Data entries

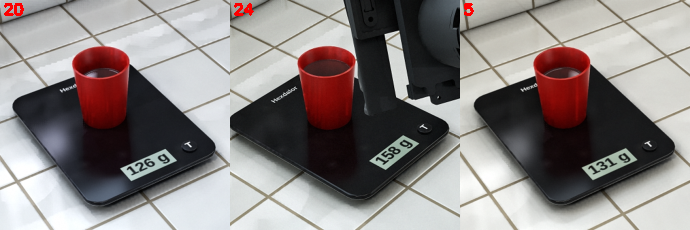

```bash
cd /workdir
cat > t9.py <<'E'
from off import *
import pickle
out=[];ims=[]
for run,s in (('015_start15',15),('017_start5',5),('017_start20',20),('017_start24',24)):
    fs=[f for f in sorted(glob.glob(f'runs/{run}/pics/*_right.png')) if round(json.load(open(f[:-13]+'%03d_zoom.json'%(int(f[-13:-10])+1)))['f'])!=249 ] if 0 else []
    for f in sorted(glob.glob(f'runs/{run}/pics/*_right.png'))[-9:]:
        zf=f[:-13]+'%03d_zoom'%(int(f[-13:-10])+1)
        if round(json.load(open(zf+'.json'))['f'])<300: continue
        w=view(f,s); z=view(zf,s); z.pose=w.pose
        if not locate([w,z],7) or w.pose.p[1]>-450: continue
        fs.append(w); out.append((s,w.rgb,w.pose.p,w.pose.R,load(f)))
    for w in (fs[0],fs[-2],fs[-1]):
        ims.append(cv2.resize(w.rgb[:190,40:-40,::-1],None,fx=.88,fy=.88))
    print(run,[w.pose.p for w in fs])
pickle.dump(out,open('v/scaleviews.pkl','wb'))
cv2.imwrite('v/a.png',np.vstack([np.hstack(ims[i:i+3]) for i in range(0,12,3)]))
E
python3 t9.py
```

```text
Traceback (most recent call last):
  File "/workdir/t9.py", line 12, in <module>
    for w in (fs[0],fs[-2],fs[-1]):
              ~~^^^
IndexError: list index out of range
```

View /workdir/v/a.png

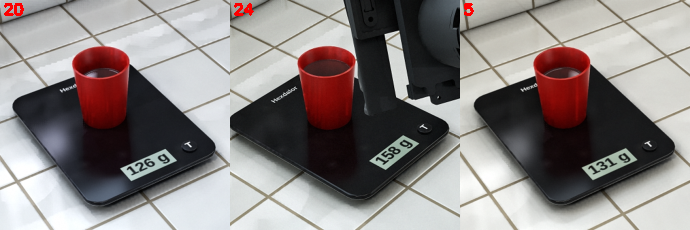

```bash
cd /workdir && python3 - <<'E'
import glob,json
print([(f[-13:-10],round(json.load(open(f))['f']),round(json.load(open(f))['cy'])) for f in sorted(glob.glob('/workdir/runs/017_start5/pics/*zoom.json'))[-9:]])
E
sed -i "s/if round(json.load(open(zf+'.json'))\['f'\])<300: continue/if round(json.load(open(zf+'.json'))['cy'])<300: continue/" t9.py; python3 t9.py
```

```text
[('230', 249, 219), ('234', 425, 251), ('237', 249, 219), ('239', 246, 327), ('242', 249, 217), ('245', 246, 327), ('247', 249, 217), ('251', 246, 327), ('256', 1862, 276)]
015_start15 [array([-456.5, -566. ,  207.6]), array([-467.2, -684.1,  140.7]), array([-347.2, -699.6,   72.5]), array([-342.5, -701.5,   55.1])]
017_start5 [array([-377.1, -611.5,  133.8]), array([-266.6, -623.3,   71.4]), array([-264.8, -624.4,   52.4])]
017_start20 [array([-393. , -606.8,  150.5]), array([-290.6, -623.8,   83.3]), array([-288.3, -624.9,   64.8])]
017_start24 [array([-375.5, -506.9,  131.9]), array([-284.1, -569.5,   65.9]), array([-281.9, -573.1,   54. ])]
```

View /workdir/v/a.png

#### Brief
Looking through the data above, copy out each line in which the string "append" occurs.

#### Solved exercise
        fs.append(w); out.append((s,w.rgb,w.pose.p,w.pose.R,load(f)))
        ims.append(cv2.resize(w.rgb[:190,40:-40,::-1],None,fx=.88,fy=.88))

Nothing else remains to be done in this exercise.